In order to find the money with which to pay the taxes, the natives slowly but surely find their way from the reserves to the plantations and townships, as these arise, there to labour for the profit of the invaders. The sudden raids of the chattel-hunters gave way to the permanent exploitation of the whole population. The fruits of this new dominion find expression in overcrowding, under-feeding and the consequent spread of epidemic diseases previously unknown in the country, with additional disadvantages in the shape of an occasional war. Of the 150,000 unarmed porters raised in Kenya during the campaign to acquire the neighbouring German Territory, over 40,000 were killed or died of disease (page 33). Habits of life which are relatively harmless under native conditions, naturally become the vehicle of pestilence under the conditions of city life, or those obtaining in the now overcrowded reserves.

Other interesting facts dealt with in the pamphlet are the methods by which the capitalist administrative powers corrupt the institutions of the natives. The chiefs become transformed from guardians of their people into the agents of the oppressors. The compulsory labour ordinances, which are found necessary as a supplement to taxation, are enforced by their aid. The result is the development of native organisations in opposition to the whole machinery of government, which the missionaries strive to bring into constitutional channels. Early in 1922, the arrest of the Secretary of one of these native bodies led to a mass protest in Nairobi, and the slaughter of about thirty natives by the police as a reply. (This occurrence was dealt with in more detail in these columns in the issue of July, 1922). In one detail, the pamphlet under review is, here, inaccurate. No attempt was made by the crowd to rush the “prison” where Thuku was detained. The approach of a detachment of troops created a stampede, during which the armed police in the lines lost their heads and fired without orders!

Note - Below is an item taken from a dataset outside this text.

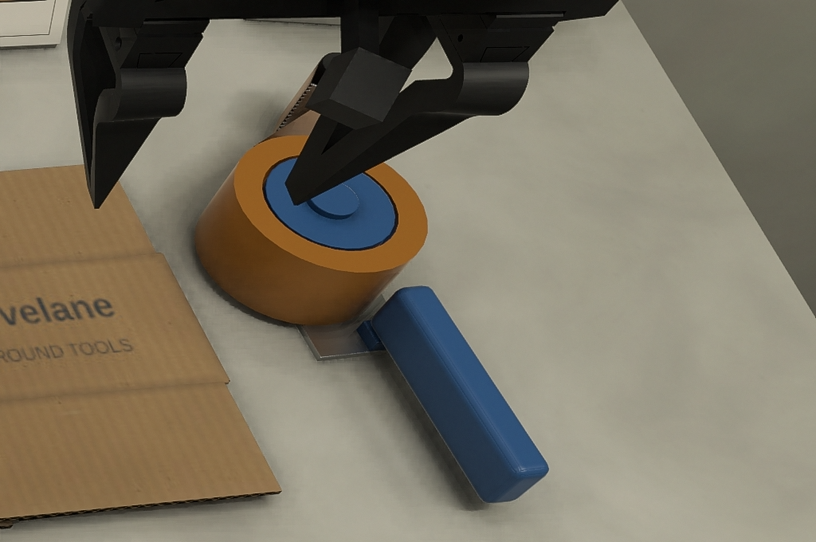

What relationship does this enslavement bear to that of the workers in Europe? Here the pamphlet is confusing. Apparently the authors consider that the workers pay the taxes by which interest on development loans is guaranteed. It should be obvious however that if the taxes were not raised for that purpose the workers would gain nothing. The “saving'' would simply benefit some other section of their exploiters.

The authors are on firmer ground when they contend that capitalist development abroad is based upon the extended exploitation of the workers at home. The profits on the commodities of all sorts poured into the tropics by European labour go to the employing-class. The workers have thus no interest in extending markets; but that is not all. Sooner or later the point must be reached at which this development will react upon home conditions. The creation of new proletariat in the tropics intensifies the competition between the workers of the world. It renders their standard of life still less secure, and adds to the ranks of the unemployed. Such are the fruits of imperialism for the wage-slaves. Thus they must eventually unite upon the basis of their common interest, emancipation, irrespective of race or colour !
Eric Boden

1 comment:

imposs1904 said...

The author of this review, Eric Boden, lived and worked in East Africa for a number of years.